O duelo deste domingo, no entanto, vem carregado de uma inédita intranquilidade para ambas as partes: enquanto o Botafogo não sabe o que é vencer desde a parada para a Copa América, o Avaí, recém-assumido por Valentim, ainda não ganhou no Brasileirão, cenário que o técnico tenta reverter.

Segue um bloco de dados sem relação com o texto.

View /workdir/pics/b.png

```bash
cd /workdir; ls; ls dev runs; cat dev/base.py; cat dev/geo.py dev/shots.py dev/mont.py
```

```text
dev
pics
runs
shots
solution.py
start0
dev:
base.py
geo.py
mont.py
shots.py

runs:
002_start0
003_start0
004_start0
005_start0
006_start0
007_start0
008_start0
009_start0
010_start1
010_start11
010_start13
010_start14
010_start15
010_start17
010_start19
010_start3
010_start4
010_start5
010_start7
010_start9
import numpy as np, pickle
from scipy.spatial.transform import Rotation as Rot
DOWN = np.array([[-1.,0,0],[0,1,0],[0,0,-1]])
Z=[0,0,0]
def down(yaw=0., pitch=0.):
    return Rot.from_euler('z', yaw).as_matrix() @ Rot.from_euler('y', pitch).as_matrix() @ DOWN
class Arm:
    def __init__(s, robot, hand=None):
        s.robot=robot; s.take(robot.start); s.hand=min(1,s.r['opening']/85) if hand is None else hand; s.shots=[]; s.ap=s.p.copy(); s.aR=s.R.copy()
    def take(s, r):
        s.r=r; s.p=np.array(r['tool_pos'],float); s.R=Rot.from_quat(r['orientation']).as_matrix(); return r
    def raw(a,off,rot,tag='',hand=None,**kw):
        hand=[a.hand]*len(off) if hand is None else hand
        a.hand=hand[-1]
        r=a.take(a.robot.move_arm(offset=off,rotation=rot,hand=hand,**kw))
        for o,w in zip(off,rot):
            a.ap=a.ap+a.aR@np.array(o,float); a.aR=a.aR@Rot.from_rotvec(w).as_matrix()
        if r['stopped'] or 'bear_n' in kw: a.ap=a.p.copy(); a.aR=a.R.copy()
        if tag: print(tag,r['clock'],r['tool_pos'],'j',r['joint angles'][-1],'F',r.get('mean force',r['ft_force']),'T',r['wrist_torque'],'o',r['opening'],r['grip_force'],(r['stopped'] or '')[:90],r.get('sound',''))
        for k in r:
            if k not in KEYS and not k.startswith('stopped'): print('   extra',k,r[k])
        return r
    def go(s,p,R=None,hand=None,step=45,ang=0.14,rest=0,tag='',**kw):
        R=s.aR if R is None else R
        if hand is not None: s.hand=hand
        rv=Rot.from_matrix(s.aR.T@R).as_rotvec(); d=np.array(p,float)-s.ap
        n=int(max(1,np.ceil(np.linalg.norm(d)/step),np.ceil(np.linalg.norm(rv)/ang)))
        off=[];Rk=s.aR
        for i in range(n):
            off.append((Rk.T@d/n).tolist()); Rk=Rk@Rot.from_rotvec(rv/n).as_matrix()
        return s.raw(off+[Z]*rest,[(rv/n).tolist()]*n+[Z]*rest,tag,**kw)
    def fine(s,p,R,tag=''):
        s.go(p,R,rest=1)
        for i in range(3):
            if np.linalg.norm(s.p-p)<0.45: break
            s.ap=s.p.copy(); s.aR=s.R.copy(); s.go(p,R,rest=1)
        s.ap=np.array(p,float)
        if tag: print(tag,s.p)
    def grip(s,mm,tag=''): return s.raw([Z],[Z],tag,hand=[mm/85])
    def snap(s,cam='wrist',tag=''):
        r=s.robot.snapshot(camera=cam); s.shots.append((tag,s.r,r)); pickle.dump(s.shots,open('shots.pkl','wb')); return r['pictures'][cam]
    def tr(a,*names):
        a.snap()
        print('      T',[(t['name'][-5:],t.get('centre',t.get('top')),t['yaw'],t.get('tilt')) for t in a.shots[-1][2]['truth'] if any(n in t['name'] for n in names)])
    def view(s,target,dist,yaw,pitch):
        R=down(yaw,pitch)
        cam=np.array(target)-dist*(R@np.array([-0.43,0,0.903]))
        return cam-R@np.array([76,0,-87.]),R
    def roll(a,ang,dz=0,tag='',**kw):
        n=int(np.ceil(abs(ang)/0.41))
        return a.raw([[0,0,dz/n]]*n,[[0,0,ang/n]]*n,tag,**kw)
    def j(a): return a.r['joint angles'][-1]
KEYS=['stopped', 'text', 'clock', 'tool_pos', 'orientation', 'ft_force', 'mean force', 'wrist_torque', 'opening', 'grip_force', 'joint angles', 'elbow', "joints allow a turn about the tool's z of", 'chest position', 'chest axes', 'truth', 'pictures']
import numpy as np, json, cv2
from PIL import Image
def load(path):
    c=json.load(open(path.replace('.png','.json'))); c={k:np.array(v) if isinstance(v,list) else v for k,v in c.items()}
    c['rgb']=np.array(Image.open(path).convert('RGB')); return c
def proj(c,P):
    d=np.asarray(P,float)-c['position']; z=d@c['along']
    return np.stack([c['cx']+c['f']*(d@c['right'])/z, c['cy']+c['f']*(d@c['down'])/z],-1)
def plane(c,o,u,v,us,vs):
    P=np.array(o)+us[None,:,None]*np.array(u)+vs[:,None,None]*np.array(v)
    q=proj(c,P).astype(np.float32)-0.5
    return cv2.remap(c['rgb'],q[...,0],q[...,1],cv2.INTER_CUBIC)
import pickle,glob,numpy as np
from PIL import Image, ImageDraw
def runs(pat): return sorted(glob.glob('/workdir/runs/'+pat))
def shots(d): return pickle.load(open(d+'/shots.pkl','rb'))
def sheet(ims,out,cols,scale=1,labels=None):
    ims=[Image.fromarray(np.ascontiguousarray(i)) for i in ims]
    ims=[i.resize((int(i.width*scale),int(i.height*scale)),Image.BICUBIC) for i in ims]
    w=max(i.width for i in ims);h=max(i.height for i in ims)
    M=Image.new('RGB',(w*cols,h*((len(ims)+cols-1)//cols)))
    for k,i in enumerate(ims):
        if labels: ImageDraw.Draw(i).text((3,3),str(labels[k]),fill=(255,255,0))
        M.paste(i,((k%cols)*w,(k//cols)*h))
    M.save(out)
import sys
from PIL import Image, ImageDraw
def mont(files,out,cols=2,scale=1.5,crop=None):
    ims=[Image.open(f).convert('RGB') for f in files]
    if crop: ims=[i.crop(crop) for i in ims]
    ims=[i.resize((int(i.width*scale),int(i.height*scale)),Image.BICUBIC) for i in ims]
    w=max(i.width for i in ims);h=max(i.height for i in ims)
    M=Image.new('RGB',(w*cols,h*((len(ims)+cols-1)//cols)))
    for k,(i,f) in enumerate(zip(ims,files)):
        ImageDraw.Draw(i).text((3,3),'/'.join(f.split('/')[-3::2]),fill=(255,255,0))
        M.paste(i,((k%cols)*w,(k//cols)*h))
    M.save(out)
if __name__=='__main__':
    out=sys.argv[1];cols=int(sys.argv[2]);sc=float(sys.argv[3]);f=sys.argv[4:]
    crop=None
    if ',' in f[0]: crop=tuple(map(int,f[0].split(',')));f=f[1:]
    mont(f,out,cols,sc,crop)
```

Entre os poucos jogadores conhecidos de Valentim que permanecem no elenco alvinegro, Rodrigo Pimpão talvez seja o que carregue a mais pesada responsabilidade nos ombros. Substituto do artilheiro Erik em um sistema ofensivo que ainda amarga ineficiência, o atacante vem se adaptando a jogar por mais tempo do que o de costume, e ainda não conseguiu completar 90 minutos ao iniciar como titular. Foram duas partidas tímidas contra Flamengo e Atlético-MG, ainda que com uma pequena evolução observável.

Melhora no passe

A tendência é que, hoje, na Ressacada, a vida de Pimpão seja facilitada. Cícero, que atuou improvisado como zagueiro contra o Galo, deve retornar a sua posição de origem. A presença do experiente meia no setor ofensivo costuma elevar a qualidade dos passes e abrir espaços na marcação adversária, cenário favorável às costumeiras infiltrações pelas laterais.

— Criamos mais contra Flamengo e Atlético, mas temos ciência que não adianta criar e não fazer o gol. Precisamos dessa melhora ofensiva para ter melhores resultados, mas o caminho não está errado. Está certo. Precisamos dar uma resposta para terminar bem o campeonato — analisou o meia.